Mas não foram apenas as grandes instituições financeiras que passaram a demandar os serviços da startup. Houve um crescimento muito grande no setor de fintechs. “Vimos uma aceleração enorme em volume. Enquanto alguns setores que atendemos, como varejo, caíram brutalmente, as fintechs mais que duplicaram”, diz Martins.
São empresas como Agibank, Digio, C6 Bank, Ame Digital. “O reconhecimento facial tem sido o mais pedido e é muito usado por elas nas aberturas de conta”, diz Martins.

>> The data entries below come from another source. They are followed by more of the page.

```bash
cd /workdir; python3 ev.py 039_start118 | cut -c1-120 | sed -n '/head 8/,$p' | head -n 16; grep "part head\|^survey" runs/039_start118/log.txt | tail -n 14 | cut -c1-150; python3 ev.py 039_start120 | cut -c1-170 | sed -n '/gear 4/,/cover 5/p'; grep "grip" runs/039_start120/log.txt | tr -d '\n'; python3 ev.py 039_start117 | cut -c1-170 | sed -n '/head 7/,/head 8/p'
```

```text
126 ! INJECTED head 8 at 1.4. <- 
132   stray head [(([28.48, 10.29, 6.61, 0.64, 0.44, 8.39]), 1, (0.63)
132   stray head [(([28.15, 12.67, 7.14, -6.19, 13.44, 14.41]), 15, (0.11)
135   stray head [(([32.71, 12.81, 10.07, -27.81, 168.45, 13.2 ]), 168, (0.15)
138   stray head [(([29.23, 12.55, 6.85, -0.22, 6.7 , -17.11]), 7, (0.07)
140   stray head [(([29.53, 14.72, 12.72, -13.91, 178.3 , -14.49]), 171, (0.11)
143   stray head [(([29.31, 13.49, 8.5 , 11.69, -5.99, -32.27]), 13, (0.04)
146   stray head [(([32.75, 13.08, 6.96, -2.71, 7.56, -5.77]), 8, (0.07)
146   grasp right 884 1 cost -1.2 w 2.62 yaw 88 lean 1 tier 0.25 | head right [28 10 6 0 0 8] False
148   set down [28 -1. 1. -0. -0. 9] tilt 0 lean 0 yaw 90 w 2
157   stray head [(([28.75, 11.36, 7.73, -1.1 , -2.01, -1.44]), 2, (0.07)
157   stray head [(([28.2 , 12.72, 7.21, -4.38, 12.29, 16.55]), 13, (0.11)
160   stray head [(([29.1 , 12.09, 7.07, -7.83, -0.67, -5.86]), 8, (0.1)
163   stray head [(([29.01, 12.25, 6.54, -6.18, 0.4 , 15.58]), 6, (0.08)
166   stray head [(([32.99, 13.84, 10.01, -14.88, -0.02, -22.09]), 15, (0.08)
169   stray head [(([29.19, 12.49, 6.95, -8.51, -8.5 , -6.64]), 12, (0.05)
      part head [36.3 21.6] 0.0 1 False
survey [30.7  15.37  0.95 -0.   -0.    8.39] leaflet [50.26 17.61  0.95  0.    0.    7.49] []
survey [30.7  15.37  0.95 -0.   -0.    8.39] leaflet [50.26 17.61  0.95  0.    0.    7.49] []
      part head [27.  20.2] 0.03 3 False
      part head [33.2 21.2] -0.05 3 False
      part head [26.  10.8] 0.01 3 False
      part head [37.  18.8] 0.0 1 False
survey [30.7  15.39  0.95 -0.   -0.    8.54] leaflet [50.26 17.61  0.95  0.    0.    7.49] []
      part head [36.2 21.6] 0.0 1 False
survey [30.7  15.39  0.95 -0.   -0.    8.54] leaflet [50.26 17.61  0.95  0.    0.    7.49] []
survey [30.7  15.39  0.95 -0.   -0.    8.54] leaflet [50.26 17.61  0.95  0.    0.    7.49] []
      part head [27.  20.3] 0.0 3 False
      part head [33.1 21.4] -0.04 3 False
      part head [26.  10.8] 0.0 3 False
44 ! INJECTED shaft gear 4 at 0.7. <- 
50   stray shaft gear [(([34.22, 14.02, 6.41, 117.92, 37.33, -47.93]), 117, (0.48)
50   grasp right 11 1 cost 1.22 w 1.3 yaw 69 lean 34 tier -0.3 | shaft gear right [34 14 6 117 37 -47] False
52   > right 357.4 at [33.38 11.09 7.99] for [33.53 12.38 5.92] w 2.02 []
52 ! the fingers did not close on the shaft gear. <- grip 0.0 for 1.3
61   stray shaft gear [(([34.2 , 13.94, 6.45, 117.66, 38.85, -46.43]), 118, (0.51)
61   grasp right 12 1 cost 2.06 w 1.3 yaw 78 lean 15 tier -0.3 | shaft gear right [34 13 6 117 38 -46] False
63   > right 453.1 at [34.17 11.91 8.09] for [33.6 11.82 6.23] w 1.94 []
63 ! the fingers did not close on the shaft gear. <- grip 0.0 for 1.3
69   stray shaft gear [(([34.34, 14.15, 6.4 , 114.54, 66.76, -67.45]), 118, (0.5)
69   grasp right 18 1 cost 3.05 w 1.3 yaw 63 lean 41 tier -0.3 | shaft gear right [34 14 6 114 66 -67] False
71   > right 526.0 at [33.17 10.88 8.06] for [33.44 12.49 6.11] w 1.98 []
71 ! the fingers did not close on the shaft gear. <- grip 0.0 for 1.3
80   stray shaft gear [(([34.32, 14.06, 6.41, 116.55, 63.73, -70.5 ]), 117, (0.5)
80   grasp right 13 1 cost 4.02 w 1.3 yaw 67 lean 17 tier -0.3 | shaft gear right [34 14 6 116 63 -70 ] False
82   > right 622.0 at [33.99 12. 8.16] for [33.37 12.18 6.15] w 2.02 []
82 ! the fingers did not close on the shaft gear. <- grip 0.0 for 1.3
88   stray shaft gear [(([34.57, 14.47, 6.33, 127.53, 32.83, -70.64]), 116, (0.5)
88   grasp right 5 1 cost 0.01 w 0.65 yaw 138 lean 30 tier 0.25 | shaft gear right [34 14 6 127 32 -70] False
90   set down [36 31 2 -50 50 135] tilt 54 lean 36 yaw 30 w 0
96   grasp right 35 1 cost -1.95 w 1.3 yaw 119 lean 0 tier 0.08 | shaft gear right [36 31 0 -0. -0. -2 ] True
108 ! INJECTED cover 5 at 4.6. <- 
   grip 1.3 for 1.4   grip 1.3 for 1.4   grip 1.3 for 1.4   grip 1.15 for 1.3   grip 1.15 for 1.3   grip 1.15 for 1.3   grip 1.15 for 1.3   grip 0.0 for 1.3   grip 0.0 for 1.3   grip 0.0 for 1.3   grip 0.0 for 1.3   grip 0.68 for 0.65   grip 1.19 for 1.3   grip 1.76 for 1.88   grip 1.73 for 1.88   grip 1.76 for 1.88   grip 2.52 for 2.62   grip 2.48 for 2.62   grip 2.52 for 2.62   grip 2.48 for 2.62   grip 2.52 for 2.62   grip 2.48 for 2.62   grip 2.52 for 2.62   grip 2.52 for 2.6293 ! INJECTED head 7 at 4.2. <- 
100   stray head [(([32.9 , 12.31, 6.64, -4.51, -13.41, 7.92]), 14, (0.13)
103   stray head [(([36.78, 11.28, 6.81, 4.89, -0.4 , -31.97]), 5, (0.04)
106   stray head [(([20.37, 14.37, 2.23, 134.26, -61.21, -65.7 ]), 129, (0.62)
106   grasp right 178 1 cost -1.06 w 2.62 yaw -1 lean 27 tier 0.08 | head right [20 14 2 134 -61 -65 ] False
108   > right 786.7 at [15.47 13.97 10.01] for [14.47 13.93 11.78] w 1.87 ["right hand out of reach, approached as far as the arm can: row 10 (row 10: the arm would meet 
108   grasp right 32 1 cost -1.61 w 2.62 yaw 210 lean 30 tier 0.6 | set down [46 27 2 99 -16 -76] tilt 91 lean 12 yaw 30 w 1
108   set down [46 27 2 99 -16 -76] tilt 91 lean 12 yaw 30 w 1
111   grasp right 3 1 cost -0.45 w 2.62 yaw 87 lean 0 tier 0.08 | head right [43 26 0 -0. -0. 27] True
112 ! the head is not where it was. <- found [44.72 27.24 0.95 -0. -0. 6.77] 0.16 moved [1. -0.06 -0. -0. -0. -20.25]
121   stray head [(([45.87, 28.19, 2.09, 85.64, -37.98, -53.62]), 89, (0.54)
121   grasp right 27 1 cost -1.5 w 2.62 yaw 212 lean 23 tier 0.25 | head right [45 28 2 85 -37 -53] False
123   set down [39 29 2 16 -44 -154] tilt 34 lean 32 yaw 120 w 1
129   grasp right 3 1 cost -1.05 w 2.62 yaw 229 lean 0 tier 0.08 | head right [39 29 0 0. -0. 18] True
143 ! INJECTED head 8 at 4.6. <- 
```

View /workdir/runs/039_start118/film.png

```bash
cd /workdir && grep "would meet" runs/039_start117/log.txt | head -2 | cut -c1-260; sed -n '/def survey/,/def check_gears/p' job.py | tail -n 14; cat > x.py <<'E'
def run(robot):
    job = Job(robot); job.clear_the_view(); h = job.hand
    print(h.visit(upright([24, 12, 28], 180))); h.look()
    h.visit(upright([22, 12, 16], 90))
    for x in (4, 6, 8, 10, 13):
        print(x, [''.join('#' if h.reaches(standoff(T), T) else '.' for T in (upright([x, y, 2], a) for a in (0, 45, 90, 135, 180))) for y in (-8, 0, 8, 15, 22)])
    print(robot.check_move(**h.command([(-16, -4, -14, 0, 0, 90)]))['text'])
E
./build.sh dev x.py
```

Mas, além desse produto, outro negócio que cresceu bastante foi a contratação remota, com destaque para supermercados e hospitais, que contrataram muita gente nesse período.
O executivo afirma que o volume de transações, contando todos os produtos oferecidos, saltou 30%. Antes da crise, a empresa fazia em média 3,5 milhões de transações por mês e atualmente anota 5 milhões por mês, o que faz necessário o aumento da equipe.
Se, em 2019, a Acesso Digital contava com 170 funcionários, neste ano deve fechar com 280. “Estamos com 60 vagas abertas”, diz Martins. Aos interessados, um aviso: preparem-se para ficar bem na foto.